Случай Готфрида не был единичным: прозвища некоторых мужчин из его семьи указывают на то, что они были закоренелыми богохульниками и произносителями клятв. Графа Йоста Никлауса I фон Циммерна называли «мучеником» за его привычку клясться божественными мученическими ранами[414]
. В его строгой набожности никто не сомневался, так как несмотря на многочисленные заступничества он казнил слугу, стрелявшего в изображение страстей. Барона Вернера фон Циммерна, в свою очередь, называли «оспой» из-за его любимой клятвы (на самом деле проклятия: «Das dich Botz blater schende» – «Чтоб на тебя Бог наслал оспу»). И наряду со своим соседом Ханнсом фон Вайтингеном («Potz milz!» – «Божье молоко!») даже маркграф Кристоф фон Баден («Botz Veil!» – «Божья Плащаница!») привычно использовал хлесткие проклятия, хотя в 1495 году он издал указ, их запрещающий[415]. Также ходили слухи, что у каждого французского и английского короля была своя любимая клятва. Некоторые из них звучали чрезвычайно кощунственно, например, восклицание Карла VIII «Черт меня побери!»; а также Jarnidíe! Генриха IV, которое едва скрывало весьма сильное выражение-клятву «Я отрекаюсь от Бога!» («Je renie Dieu!»)[416]. По крайней мере, до начала XVII века, как отмечает один из историков, публичное использование богохульных выражений «имело формирующее личность значение для части французской и испанской придворной знати»[417].Духовенство отнюдь не было застраховано от кощунственных искушений, как и не весьма последовательно избегало азартных игр и пьянства. В XV и начале XVI веков клирики, виновные в оскорблениях, насилии и богохульстве, неоднократно обращались за отпущением грехов в высший римский орган покаяния – Апостольскую пенитенциарию. Для первых поколений протестантских пасторов богохульное поведение также не было чем-то необычным. Например, во время посещения Нюрнбергского региона в 1560/1561 году проповедник Райхеншванд утверждал, что когда кто-то обильно ругался, у него «на сердце и в груди становилось легко». И само собой разумеется, что кощунственное поведение не отсутствовало в обширном списке грехов троих особенно «нечестивых» пасторов, которые пили, дрались и отпускали грубые шутки[418]

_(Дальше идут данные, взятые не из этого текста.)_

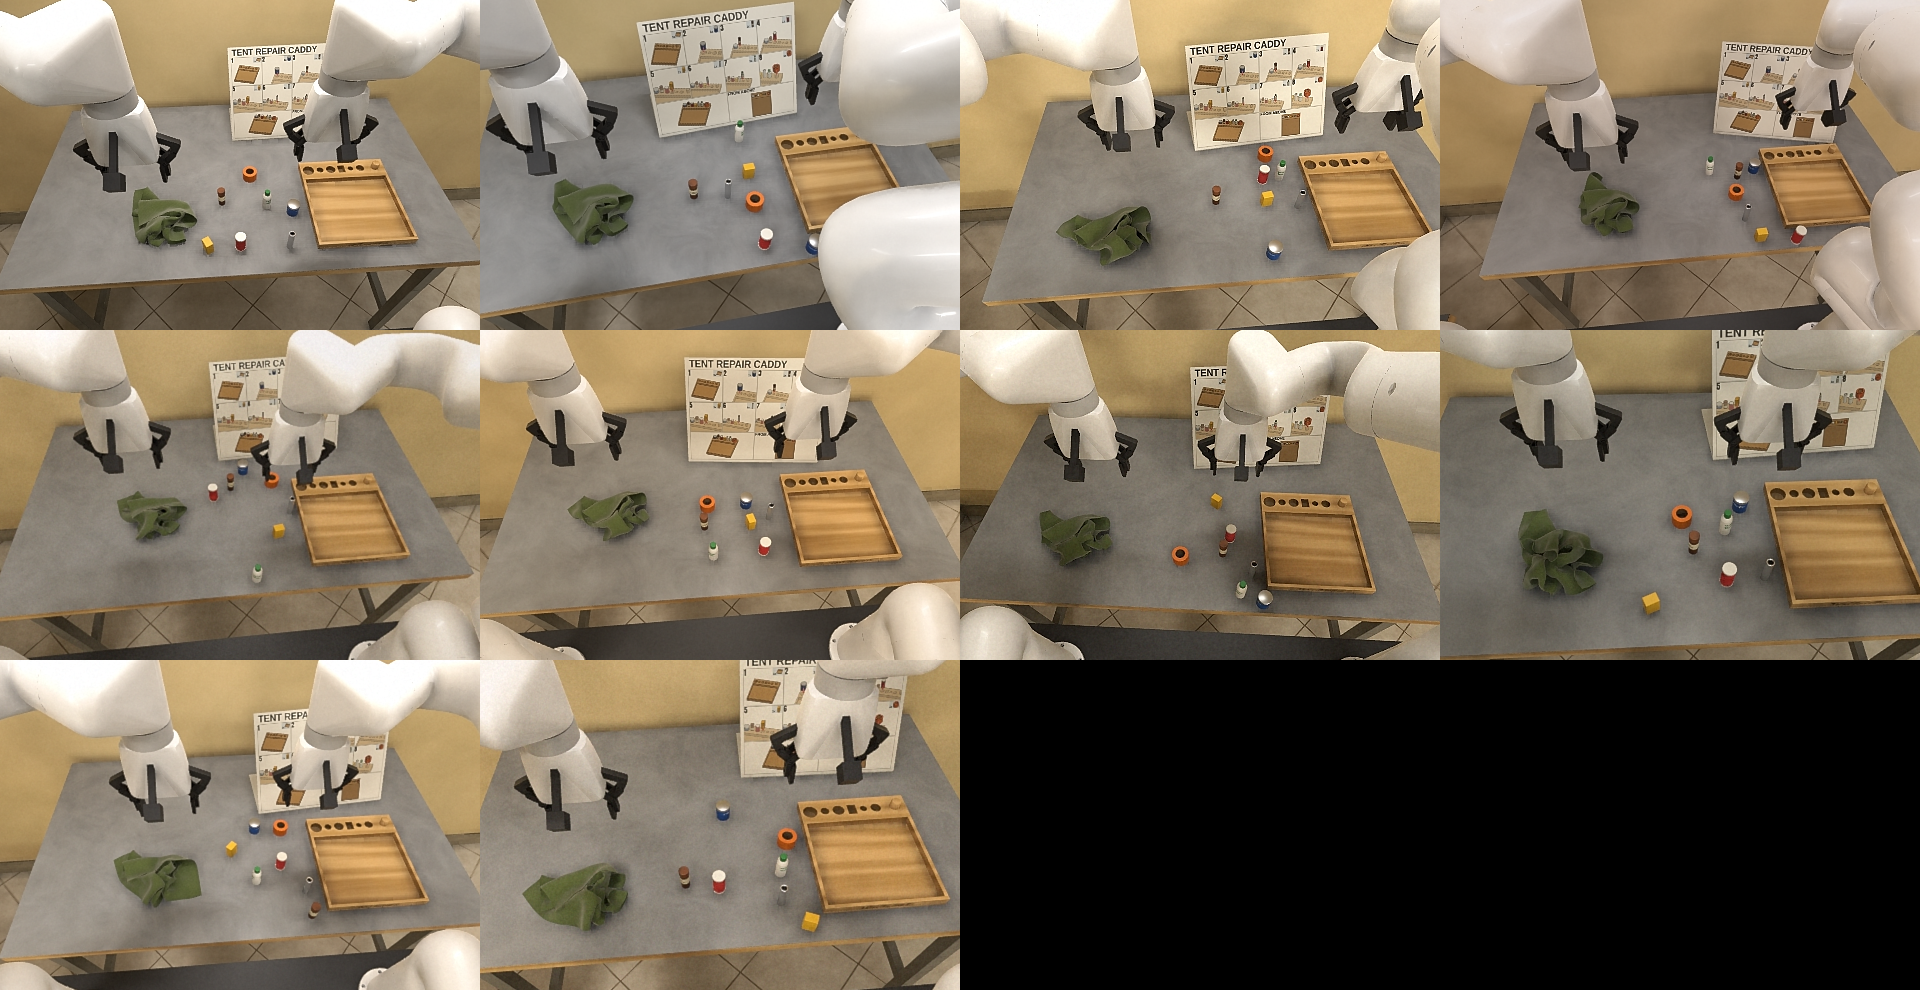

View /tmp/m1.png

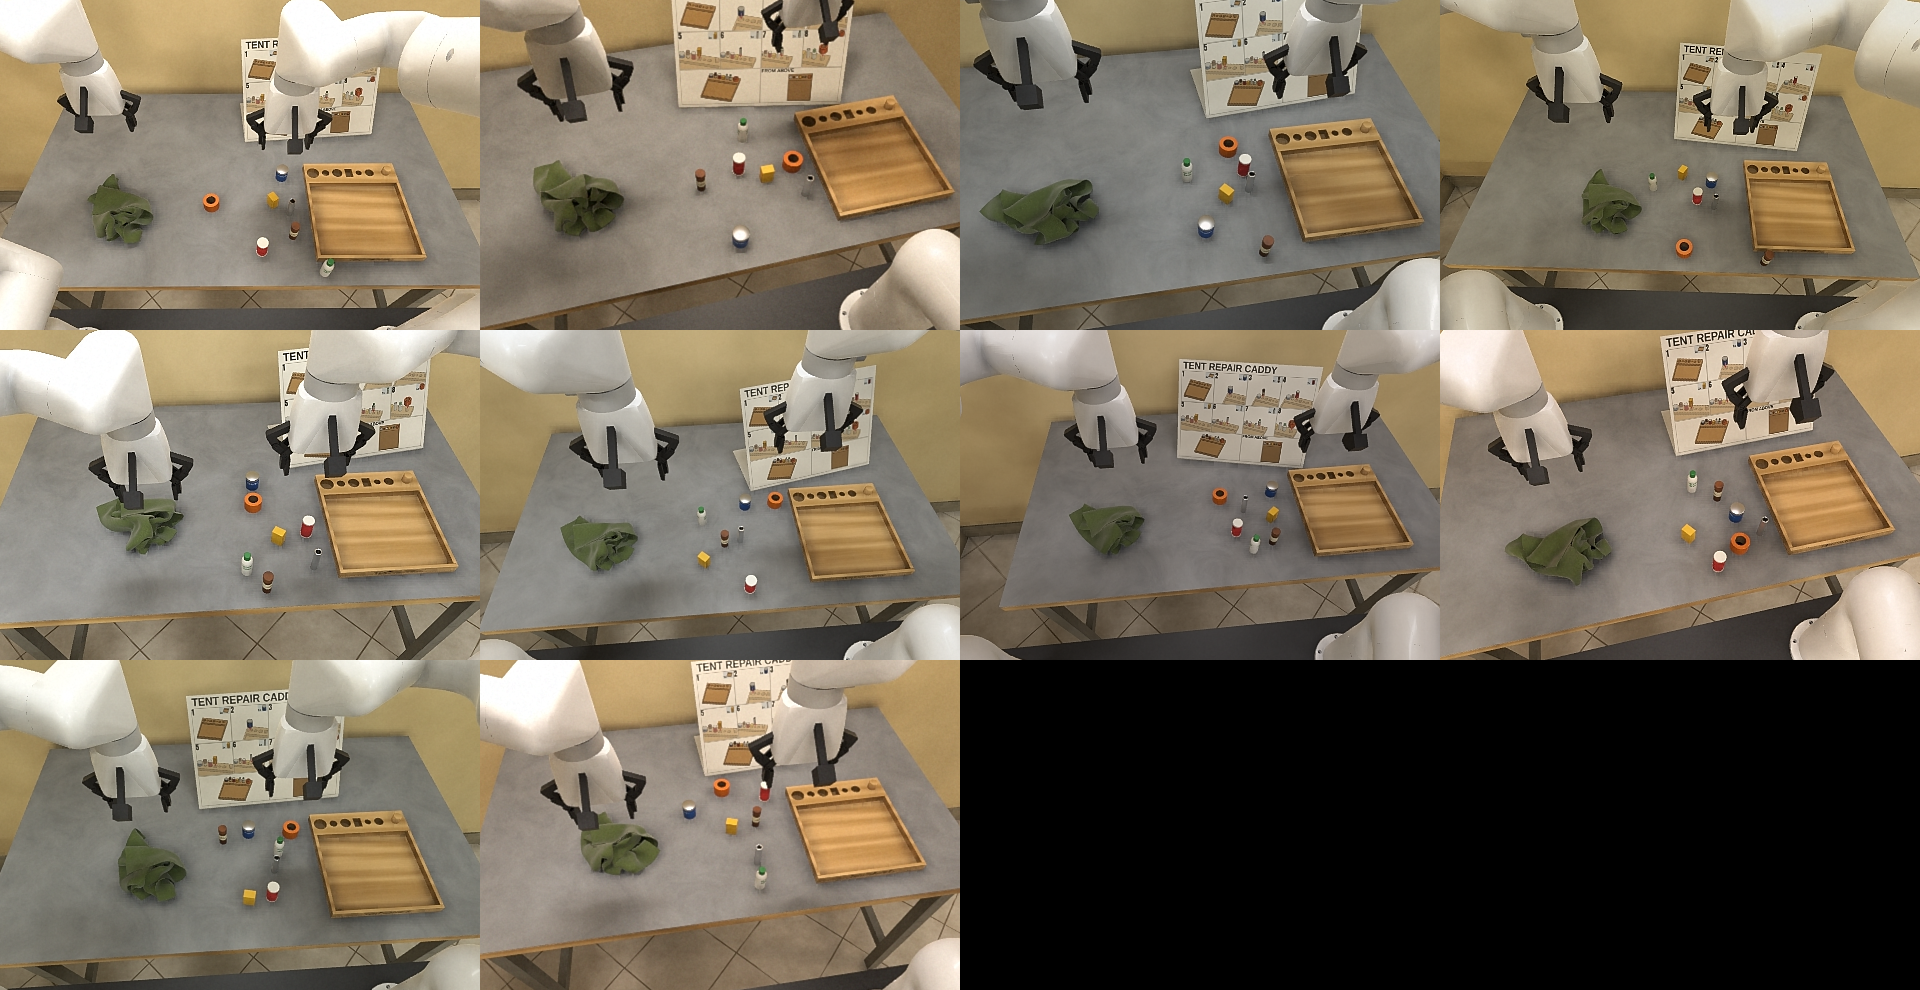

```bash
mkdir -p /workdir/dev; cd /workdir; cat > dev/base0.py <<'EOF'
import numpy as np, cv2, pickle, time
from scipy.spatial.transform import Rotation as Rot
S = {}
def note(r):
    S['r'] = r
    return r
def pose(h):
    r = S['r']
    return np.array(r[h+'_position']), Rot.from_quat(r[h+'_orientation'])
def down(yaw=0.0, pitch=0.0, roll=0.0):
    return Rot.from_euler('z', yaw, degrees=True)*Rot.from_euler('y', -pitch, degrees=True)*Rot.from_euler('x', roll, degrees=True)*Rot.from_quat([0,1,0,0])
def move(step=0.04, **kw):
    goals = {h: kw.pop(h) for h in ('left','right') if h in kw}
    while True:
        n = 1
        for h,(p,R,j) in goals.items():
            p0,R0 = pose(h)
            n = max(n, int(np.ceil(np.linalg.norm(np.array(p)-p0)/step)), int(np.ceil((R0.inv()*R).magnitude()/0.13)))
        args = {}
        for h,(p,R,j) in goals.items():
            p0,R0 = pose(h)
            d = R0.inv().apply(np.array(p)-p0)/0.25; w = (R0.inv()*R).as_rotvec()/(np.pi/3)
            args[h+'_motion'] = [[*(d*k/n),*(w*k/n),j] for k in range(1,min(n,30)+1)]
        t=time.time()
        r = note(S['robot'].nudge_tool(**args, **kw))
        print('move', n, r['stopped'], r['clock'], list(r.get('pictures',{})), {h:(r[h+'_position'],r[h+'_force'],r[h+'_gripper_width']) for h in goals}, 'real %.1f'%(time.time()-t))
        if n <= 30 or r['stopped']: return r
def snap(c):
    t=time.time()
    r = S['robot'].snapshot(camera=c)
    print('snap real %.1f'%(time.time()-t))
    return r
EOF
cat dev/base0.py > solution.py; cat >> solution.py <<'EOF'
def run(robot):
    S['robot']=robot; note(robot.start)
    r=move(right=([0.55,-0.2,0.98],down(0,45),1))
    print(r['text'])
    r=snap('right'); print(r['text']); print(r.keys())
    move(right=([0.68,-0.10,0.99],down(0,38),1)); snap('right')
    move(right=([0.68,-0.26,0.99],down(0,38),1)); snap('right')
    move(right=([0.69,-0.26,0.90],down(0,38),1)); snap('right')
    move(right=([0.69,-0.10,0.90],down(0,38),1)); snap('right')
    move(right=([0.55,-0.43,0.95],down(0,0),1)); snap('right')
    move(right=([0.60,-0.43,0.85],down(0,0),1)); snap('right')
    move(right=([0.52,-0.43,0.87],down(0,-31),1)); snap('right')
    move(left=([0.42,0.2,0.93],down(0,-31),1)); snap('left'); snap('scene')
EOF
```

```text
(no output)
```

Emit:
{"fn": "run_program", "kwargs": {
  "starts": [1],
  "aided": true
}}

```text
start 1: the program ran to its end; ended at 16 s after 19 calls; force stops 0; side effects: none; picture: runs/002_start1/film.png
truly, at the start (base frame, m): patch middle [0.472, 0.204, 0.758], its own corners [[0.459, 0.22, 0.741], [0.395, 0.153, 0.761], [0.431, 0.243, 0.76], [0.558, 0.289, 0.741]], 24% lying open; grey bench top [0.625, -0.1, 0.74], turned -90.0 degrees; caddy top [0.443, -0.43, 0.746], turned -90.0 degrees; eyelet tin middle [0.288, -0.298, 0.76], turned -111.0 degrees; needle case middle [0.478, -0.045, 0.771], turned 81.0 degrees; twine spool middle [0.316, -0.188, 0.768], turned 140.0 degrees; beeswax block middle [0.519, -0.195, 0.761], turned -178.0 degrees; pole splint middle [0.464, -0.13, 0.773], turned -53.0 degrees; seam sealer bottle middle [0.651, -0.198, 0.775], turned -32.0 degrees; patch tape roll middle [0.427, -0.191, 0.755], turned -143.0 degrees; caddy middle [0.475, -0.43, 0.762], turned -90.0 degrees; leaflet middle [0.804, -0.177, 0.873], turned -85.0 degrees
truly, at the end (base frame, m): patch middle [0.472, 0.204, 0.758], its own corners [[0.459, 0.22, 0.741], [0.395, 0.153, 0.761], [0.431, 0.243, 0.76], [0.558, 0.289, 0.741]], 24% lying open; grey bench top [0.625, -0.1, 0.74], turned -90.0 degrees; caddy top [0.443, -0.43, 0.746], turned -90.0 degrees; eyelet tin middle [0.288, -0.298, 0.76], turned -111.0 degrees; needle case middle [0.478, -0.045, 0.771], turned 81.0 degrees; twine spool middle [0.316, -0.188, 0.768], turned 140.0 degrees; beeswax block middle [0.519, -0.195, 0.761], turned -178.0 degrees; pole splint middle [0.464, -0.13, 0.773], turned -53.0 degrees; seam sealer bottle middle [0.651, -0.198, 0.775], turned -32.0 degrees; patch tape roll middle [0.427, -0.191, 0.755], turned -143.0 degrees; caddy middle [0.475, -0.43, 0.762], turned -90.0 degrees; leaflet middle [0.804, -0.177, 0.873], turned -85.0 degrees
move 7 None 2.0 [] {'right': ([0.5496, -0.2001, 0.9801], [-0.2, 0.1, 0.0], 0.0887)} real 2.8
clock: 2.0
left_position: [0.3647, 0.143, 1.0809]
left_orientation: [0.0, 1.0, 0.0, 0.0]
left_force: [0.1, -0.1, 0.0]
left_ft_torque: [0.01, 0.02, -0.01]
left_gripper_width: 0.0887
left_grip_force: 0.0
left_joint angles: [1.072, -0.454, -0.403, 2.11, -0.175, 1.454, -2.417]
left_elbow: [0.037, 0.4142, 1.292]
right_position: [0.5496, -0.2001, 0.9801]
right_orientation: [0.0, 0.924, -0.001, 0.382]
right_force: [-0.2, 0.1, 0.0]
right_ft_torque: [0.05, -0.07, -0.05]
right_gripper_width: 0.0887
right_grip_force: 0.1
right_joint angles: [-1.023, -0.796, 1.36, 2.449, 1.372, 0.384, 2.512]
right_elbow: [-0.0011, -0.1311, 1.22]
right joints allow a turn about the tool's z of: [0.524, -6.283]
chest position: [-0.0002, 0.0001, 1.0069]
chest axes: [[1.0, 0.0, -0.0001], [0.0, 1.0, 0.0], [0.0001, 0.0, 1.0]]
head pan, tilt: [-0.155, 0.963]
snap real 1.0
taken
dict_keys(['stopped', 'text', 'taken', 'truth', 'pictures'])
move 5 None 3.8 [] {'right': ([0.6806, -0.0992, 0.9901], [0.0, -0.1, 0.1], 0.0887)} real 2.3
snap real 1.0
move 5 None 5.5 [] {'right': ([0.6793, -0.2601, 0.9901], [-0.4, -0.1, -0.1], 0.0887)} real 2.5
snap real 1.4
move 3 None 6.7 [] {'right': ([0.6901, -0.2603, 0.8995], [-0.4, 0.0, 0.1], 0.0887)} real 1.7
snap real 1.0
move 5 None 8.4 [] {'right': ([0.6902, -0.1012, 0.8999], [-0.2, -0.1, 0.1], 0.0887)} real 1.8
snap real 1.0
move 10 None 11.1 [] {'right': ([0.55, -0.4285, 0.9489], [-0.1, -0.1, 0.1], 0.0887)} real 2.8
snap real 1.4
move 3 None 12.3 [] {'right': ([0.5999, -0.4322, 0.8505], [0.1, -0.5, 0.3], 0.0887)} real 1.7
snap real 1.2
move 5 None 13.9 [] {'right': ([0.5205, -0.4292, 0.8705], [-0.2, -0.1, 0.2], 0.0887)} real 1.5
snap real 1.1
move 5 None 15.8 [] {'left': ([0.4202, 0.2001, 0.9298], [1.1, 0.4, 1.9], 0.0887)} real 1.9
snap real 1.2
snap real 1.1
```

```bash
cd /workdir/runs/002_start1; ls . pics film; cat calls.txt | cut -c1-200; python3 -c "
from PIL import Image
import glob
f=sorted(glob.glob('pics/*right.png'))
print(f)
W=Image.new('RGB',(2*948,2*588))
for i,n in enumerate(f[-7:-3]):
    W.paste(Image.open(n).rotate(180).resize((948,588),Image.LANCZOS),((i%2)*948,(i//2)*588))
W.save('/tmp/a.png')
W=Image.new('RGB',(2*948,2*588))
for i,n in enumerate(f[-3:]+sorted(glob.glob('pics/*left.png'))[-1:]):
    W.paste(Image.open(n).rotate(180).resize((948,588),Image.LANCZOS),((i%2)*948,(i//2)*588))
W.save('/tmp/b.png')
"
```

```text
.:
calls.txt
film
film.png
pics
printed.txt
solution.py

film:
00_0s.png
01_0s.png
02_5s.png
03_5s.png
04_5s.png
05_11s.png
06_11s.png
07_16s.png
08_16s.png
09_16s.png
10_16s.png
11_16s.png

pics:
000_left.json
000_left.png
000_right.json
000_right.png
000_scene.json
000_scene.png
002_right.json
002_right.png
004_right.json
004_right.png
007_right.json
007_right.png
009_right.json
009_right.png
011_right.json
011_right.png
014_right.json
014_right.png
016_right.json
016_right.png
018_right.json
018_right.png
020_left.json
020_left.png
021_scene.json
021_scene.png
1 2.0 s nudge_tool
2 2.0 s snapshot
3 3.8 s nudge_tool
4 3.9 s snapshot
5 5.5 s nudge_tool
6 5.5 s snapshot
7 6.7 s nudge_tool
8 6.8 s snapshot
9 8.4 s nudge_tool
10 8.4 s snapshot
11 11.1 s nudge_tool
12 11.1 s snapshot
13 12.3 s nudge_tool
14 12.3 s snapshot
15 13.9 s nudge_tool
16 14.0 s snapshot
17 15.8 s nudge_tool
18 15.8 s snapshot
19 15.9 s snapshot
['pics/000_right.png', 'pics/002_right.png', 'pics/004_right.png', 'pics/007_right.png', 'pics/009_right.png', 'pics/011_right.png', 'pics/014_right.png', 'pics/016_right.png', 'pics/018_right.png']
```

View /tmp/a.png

.За некоторыми социальными группами особенно закрепилась слава богохульников. В колониальной Мексике это были прежде всего те, кто привык к суровым условиям кочевой, трудовой жизни: воинственные солдаты, закаленные в штормах моряки и погонщики мулов, которым нужно было вовремя привести скот. Они произносили гневные богохульства из-за упрямых животных и рвущихся мешков[419]
. Эти наблюдения удивительно хорошо согласуются с данными, полученными в Старом Свете. Военно-морские уставы всех великих европейских флотов от Испании до Голландии и от Англии до России, будь то в католическом, протестантском или православном мире, содержат суровые положения о наказании за богохульные ругательства. Они показывают, что моряки имели репутацию людей, особенно склонных к таким речевым актам, а также то, что богохульство считалось особенно опасным на хрупком корабле, который отчаянно нуждался в божественной помощи[420]. Поскольку ландскнехты также считались отъявленными богохульниками, запрет на богохульство был частью тех уставных грамот, которые регламентировали их права и обязанности. Автор «Хроники Циммера» считает примечательным, что благородный полковник в Амстердаме даже в гневе не клялся «выше», чем «церковная головка» (box kirchenknopf), хотя среди военных людей были распространены гораздо более страшные клятвы[421]. Протестантский проповедник Андреас Мускулус, самоотверженный борец с богохульством, выражал лишь горькое презрение к тем хвастунам, которые хотели вести войну с помощью своего языка: немецкие воины, когда-то прославленные своей рыцарской честью, теперь были известны только как «мученики» из-за своих клятв; вероятно, они хотели одними своими нецензурными богохульствами загнать турок обратно в Константинополь[422].